Creatinine serum concentration or blood urea nitrogen must be determined periodically. The dose of Netilmicin needs to be reduced or discontinued if it is proven to be ototoxicity or nephrotoxicity. Aminoglycoside concentrations in serum need to be monitored if possible, to ensure adequate levels and avoid toxic levels. Avoid concomitant use with potentially neurotoxic or nephrotoxic drugs such as: Cephaloridine, Amphotericin B, Streptomycin, Kanamycin, Acyclovir, Gentamicin, Tobramycin, Amikacin, Neomycin, Vancomycin, Bacitracin, Polymyxin B, Colistin, Promomycin, Viomycin or Cisplatin. Also avoid combination with strong diuretics such as ethacrynic acid or furosemide, because it causes ototoxicity.
Use carefully in patients with a history of hypersensitivity or serious toxic reactions to other aminoglycosides, because cross-sensitivity of drugs in same class has been reported.
Aminoglycosides should be used cautiously in patients with neuromuscular disorders such as myasthenia gravis and infant botulism, because these muscles exacerbate muscle weakness due to their effects which have potential such as curare on the neuromuscular junction. Elderly patients may have decreased kidney function which cannot be proven in routine screening tests such as BUN (blood urea nitrogen) and serum creatinine levels. Monitoring renal function during treatment with Netilmicin, especially important in such patients. Syndromes such as Fanconi with aminoaciduria and metabolic acidosis were reported in some adults and infants receiving injections of Netilmicin. Patients must be well hydrated during treatment.
Treatment with Netilmicin Sulfate can cause excessive growth of non-susceptible organisms, if this happens, appropriate therapy is recommended.
A small amount of Netilmicin is excreted in breast feeding mother so it needs to be decided whether to stop giving milk or stop using the drug.
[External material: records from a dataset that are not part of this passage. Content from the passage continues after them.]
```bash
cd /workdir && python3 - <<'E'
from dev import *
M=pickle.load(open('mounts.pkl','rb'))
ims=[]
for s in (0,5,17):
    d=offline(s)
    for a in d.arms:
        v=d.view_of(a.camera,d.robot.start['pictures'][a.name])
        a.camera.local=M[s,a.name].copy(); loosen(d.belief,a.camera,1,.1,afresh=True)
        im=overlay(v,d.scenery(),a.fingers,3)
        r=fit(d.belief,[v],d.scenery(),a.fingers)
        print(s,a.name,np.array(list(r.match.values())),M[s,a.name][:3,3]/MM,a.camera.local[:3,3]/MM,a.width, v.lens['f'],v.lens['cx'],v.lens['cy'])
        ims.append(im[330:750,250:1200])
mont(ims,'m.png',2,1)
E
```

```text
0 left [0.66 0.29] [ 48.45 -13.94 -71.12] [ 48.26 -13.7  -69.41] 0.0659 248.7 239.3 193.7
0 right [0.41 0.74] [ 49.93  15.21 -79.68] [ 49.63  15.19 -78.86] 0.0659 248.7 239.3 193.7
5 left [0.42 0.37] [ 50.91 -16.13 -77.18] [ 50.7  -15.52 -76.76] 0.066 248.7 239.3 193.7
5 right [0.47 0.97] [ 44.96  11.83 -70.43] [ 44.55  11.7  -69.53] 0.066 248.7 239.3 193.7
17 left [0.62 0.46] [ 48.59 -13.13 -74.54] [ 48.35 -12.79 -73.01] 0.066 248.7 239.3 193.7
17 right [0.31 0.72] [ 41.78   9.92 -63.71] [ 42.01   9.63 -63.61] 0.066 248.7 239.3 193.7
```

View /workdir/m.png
Aminoglycosides must be used cautiously in premature and neonatal because in these patients the kidney is not fully developed and the longer half-life of the drug.
Products containing metabisulfite sodium can cause allergy-type reactions which include anaphylactic and life-threatening symptoms or asthmatic episodes that are less severe in certain vulnerable patients. Sensitivity is difficult to find more often in patient with asthma than non-asthmatic patients.
Safety of use during pregnancy has not been established.